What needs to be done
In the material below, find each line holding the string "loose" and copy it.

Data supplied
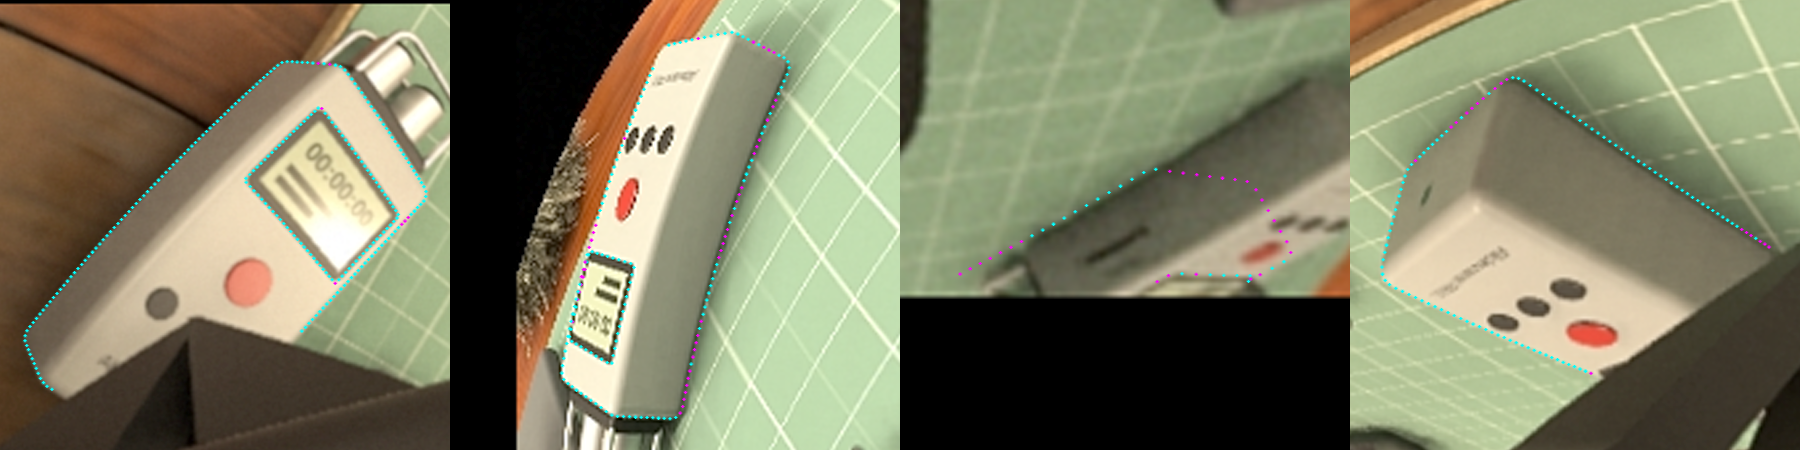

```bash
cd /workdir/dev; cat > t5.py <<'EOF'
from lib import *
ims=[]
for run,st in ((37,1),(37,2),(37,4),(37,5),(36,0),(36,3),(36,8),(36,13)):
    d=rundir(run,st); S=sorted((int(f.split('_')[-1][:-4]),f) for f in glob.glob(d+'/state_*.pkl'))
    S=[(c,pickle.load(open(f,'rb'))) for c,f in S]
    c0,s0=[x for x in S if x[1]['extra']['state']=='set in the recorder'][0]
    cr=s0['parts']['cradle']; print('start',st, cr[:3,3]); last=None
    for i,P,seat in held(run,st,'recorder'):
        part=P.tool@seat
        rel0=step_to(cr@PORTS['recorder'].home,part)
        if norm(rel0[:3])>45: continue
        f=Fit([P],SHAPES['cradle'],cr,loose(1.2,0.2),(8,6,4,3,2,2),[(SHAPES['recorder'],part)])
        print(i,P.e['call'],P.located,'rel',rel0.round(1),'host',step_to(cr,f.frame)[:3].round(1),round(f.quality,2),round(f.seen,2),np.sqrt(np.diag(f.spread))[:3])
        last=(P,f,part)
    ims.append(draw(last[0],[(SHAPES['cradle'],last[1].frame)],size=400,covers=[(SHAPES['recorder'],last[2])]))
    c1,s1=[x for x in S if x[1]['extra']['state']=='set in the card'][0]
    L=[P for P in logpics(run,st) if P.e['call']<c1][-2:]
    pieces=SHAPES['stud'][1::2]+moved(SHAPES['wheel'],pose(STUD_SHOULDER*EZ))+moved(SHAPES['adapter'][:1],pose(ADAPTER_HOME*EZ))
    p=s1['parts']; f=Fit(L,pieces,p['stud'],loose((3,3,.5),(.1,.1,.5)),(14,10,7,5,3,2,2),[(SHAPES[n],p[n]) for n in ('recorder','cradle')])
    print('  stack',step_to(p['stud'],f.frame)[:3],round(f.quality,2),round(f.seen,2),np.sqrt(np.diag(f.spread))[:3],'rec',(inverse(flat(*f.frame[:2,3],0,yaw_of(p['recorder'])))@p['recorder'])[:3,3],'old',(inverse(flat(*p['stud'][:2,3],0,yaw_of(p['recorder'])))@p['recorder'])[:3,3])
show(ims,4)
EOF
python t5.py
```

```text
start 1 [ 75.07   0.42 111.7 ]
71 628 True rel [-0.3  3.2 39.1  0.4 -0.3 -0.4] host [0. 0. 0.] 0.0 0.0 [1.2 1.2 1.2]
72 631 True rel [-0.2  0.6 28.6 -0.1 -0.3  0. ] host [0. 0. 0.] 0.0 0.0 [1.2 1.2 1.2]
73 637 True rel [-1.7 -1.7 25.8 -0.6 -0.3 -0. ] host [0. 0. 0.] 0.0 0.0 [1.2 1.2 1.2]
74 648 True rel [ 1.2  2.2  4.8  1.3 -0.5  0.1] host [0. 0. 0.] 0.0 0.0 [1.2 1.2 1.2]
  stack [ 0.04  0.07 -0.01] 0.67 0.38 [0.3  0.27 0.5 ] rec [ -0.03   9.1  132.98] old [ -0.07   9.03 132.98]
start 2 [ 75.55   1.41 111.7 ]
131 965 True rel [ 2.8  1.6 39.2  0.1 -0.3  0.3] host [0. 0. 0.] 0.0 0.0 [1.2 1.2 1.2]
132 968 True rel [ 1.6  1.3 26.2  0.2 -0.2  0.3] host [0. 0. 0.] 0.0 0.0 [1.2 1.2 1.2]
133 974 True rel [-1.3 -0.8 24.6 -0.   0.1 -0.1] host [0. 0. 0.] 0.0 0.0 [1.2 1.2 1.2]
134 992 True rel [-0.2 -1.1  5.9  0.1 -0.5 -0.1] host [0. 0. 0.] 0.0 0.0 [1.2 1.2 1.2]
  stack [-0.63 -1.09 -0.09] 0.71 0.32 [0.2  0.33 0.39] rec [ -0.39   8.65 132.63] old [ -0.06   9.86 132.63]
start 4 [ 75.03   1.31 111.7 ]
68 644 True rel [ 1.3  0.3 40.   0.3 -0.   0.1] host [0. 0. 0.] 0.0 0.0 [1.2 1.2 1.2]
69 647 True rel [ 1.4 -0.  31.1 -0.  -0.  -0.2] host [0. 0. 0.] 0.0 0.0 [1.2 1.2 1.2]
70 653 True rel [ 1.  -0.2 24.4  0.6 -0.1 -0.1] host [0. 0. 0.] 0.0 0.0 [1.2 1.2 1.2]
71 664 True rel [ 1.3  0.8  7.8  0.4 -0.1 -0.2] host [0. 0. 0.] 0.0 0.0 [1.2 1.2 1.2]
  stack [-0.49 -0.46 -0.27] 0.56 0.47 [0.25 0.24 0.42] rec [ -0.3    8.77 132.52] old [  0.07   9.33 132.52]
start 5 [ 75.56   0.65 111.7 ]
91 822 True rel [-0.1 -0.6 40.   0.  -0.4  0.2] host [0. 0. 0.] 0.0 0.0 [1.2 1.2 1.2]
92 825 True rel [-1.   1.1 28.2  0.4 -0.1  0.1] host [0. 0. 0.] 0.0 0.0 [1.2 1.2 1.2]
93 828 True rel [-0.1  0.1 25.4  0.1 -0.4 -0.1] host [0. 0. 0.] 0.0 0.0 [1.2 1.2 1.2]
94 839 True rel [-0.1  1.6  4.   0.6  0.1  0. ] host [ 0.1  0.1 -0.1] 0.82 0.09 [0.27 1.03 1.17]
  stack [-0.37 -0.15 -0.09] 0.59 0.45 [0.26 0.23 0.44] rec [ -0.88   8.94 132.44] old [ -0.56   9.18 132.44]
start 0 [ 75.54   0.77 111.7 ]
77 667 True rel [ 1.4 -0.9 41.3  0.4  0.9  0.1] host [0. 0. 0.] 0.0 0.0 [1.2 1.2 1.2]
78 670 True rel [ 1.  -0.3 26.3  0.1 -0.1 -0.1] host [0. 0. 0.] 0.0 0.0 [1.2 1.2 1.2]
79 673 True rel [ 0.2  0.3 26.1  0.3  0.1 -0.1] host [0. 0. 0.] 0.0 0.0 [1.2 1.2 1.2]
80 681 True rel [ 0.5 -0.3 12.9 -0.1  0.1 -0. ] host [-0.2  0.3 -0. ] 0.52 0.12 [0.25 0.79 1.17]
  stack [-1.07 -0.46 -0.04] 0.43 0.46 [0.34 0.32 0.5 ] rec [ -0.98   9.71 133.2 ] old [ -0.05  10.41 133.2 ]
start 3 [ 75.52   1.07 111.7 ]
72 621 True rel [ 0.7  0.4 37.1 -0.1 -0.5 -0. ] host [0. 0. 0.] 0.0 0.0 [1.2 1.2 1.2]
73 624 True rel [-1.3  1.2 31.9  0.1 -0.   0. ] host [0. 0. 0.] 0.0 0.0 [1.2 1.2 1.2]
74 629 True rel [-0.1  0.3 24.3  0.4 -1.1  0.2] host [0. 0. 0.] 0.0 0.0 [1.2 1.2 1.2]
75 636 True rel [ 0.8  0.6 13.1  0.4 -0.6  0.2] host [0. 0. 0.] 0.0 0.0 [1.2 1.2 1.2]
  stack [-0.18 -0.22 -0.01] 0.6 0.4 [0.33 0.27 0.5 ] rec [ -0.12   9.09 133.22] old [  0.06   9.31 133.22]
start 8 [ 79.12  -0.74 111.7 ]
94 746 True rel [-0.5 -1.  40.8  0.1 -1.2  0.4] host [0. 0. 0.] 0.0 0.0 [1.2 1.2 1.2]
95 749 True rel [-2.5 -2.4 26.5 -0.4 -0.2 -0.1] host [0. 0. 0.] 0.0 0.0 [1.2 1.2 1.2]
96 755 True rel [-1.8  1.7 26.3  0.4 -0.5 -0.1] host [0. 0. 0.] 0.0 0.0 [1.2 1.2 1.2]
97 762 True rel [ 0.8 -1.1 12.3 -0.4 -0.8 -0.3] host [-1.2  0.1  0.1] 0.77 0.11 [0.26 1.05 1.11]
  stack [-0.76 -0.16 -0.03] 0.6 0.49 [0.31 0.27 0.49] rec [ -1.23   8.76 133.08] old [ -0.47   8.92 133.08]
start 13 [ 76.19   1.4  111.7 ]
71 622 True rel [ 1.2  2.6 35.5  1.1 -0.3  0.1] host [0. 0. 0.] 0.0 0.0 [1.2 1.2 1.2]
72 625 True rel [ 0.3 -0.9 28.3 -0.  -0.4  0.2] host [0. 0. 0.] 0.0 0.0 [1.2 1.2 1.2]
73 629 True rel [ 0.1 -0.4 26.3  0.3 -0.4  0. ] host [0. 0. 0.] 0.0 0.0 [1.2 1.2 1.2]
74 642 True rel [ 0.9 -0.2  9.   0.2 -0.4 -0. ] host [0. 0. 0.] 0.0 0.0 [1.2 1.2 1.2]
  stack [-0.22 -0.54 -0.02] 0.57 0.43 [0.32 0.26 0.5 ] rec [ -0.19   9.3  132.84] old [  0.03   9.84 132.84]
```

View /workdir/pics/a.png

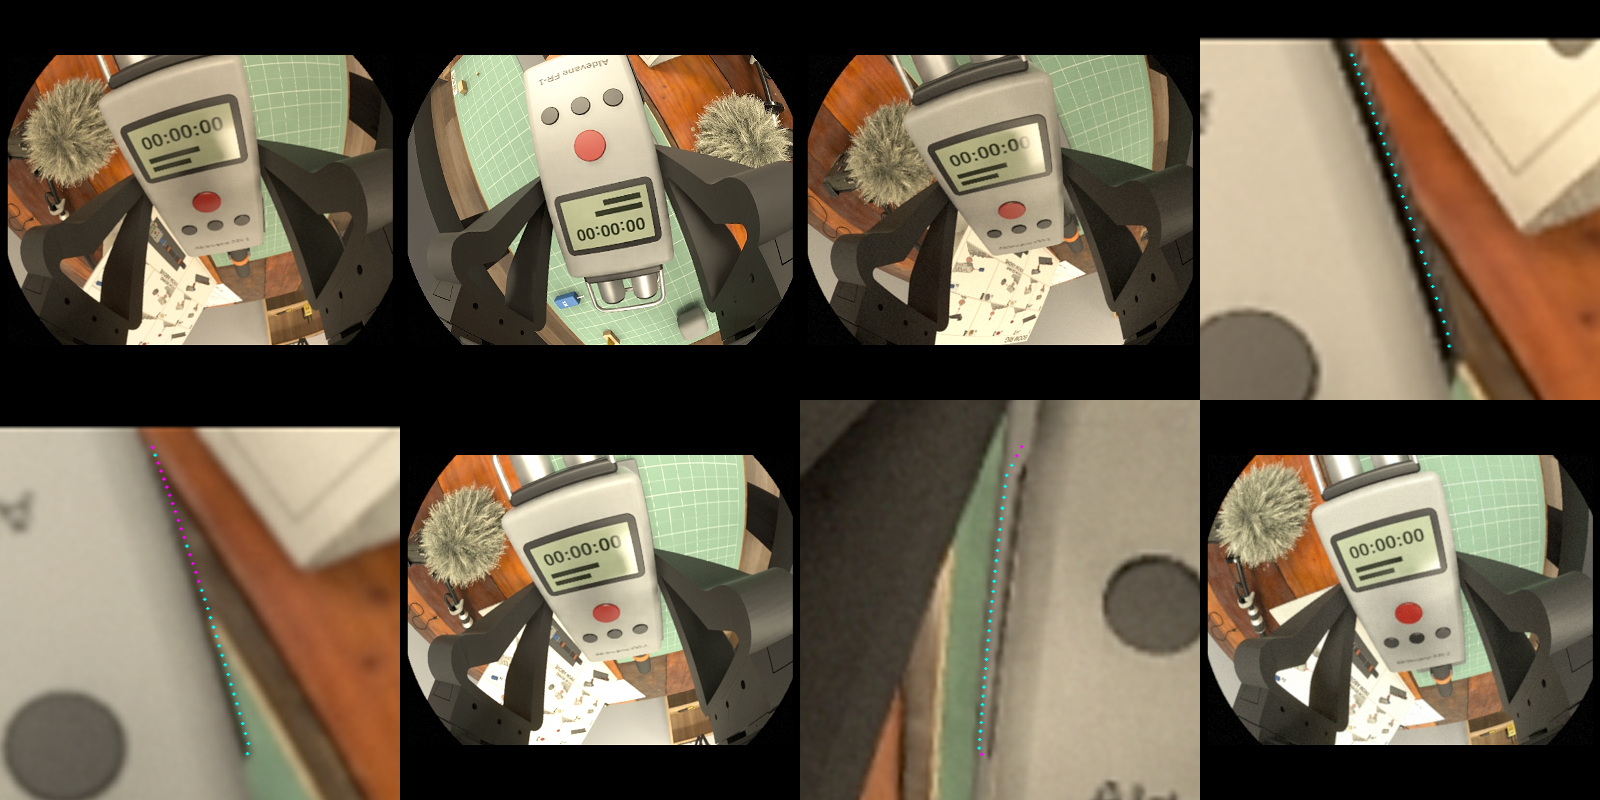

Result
        f=Fit([P],SHAPES['cradle'],cr,loose(1.2,0.2),(8,6,4,3,2,2),[(SHAPES['recorder'],part)])
    p=s1['parts']; f=Fit(L,pieces,p['stud'],loose((3,3,.5),(.1,.1,.5)),(14,10,7,5,3,2,2),[(SHAPES[n],p[n]) for n in ('recorder','cradle')])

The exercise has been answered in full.